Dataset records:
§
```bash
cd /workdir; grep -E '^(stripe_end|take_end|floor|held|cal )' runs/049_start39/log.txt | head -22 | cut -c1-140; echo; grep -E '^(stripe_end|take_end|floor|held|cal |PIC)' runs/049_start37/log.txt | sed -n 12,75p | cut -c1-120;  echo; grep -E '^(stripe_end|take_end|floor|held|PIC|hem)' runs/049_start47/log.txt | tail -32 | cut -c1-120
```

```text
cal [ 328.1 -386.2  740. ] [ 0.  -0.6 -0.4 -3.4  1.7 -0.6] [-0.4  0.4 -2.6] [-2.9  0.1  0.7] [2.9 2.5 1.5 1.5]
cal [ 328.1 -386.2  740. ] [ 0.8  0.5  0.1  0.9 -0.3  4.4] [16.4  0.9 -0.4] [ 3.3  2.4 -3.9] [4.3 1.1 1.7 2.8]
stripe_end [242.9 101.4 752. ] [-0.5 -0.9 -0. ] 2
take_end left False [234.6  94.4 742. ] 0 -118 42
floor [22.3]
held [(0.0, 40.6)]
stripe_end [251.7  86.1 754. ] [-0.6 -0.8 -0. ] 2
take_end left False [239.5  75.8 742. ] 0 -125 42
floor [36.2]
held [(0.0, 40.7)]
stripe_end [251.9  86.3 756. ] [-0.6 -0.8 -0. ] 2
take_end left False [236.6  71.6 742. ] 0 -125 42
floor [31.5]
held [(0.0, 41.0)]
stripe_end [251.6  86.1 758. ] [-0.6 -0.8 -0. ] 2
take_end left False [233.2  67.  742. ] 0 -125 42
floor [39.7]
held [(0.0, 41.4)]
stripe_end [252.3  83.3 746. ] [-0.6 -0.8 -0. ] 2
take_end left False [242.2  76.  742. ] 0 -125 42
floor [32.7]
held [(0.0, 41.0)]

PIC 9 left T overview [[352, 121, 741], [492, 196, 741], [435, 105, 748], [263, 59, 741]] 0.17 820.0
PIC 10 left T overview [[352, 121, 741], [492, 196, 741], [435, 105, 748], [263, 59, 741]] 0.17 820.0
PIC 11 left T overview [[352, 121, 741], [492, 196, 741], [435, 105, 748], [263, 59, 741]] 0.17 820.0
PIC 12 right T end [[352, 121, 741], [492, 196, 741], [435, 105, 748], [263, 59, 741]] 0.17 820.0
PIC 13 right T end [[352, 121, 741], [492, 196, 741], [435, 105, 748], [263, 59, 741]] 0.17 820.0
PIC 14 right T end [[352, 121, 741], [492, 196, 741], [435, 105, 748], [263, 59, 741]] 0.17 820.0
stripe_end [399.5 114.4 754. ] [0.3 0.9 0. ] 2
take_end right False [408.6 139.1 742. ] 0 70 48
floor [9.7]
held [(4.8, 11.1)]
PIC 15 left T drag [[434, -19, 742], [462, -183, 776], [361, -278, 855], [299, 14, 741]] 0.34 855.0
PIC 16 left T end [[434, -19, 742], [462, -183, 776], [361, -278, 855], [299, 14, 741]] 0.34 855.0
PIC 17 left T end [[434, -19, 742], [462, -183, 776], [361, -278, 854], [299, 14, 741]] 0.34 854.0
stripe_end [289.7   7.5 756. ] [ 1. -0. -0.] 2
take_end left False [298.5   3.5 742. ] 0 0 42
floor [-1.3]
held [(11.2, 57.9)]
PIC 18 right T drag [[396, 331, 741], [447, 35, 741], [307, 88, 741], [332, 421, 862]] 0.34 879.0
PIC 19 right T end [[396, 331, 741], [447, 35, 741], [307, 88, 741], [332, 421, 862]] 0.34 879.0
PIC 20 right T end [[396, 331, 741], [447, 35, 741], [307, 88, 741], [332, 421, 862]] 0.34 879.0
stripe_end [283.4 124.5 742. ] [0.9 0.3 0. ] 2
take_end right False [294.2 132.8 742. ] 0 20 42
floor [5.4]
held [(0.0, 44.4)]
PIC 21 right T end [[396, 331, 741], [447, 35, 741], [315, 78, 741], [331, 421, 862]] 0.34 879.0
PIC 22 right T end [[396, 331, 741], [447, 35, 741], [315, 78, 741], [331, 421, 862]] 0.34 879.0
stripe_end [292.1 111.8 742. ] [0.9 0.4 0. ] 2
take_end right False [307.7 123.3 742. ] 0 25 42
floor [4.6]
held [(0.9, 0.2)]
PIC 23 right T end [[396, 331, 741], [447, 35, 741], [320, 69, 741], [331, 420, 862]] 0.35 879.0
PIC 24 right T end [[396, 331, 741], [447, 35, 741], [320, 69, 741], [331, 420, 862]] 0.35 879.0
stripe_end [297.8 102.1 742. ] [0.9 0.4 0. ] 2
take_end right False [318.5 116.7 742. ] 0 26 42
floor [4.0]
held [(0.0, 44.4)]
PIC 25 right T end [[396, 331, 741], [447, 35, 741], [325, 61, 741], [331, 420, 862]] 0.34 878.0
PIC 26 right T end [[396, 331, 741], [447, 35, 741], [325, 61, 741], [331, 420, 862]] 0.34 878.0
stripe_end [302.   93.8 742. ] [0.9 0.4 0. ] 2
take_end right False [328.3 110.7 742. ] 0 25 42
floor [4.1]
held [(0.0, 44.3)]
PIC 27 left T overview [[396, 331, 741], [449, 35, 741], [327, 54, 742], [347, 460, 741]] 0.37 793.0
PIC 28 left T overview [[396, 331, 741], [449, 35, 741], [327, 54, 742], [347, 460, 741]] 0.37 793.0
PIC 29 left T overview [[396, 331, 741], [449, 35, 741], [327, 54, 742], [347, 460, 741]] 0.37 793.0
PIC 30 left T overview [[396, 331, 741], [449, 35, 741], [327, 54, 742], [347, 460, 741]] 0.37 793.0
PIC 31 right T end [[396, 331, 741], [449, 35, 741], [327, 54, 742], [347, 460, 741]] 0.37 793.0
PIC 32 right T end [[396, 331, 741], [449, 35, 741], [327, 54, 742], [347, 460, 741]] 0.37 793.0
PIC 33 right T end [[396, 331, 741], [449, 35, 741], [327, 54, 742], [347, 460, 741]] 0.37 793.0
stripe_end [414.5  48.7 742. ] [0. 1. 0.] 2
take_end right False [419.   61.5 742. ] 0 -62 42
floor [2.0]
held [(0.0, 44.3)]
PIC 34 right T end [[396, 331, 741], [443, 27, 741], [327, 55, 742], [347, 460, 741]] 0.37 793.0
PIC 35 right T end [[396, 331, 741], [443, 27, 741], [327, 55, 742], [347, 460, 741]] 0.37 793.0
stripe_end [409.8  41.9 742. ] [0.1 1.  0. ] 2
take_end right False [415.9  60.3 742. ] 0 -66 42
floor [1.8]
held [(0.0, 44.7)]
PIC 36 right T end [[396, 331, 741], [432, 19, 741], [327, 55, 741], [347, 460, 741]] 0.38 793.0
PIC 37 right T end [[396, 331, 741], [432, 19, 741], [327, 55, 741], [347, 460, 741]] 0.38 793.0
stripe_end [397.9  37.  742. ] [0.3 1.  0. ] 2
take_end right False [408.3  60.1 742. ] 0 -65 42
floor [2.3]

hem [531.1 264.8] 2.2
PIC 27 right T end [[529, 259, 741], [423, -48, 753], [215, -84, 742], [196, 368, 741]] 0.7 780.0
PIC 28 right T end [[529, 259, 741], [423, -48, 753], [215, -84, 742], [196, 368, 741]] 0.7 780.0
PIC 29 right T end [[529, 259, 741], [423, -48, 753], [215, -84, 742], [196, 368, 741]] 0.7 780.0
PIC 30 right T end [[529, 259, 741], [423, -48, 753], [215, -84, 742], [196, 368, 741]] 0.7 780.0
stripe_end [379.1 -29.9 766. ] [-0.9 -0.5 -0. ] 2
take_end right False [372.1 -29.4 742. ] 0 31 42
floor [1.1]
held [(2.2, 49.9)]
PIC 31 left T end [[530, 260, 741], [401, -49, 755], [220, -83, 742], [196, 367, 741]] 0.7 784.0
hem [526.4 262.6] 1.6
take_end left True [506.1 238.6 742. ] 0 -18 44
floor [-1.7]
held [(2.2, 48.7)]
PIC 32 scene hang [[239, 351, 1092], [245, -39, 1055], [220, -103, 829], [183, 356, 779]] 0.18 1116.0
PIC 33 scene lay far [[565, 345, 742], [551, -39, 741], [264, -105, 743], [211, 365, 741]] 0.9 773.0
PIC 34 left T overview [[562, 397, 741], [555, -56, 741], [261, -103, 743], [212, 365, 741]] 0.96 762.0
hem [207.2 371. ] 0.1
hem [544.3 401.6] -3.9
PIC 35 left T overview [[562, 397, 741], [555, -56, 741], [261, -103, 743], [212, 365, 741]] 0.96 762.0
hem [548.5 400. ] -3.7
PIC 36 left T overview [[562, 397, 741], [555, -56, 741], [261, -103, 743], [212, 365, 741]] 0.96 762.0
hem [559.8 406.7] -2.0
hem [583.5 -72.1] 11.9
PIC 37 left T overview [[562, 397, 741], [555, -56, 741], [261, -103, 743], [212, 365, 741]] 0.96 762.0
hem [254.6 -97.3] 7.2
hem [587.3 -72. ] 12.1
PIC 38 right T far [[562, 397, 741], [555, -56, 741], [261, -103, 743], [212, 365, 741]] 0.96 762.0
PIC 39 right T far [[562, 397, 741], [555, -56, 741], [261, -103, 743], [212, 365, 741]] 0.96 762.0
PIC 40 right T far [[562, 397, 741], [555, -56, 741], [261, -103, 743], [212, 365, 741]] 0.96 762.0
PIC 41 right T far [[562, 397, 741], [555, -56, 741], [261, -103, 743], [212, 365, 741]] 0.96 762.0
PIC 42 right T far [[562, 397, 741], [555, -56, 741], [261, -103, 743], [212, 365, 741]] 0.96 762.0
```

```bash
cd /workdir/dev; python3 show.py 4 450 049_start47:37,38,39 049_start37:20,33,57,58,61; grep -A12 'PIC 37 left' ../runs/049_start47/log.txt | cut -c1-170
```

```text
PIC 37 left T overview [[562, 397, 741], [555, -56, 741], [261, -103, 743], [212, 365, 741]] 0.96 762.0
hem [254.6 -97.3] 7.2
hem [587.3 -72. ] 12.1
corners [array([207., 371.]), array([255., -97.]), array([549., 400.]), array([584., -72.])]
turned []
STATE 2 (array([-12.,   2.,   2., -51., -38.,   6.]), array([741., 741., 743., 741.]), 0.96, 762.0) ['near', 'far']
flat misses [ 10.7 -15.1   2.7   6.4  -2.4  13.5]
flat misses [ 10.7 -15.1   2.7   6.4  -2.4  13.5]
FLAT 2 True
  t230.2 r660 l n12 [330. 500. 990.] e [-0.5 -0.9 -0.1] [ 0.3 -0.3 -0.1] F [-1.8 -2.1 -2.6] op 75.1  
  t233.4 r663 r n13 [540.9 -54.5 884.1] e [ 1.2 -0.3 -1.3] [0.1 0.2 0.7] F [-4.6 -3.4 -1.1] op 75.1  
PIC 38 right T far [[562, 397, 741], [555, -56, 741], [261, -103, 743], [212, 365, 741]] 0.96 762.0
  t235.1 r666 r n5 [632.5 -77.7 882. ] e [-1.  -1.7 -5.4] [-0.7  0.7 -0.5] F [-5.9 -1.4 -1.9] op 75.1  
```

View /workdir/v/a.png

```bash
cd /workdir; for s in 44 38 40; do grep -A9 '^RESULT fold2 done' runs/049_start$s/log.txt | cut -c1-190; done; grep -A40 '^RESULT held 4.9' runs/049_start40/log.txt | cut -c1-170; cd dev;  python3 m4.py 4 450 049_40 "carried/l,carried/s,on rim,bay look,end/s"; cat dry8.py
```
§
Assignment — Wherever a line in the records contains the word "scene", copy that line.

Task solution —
PIC 32 scene hang [[239, 351, 1092], [245, -39, 1055], [220, -103, 829], [183, 356, 779]] 0.18 1116.0
PIC 33 scene lay far [[565, 345, 742], [551, -39, 741], [264, -105, 743], [211, 365, 741]] 0.9 773.0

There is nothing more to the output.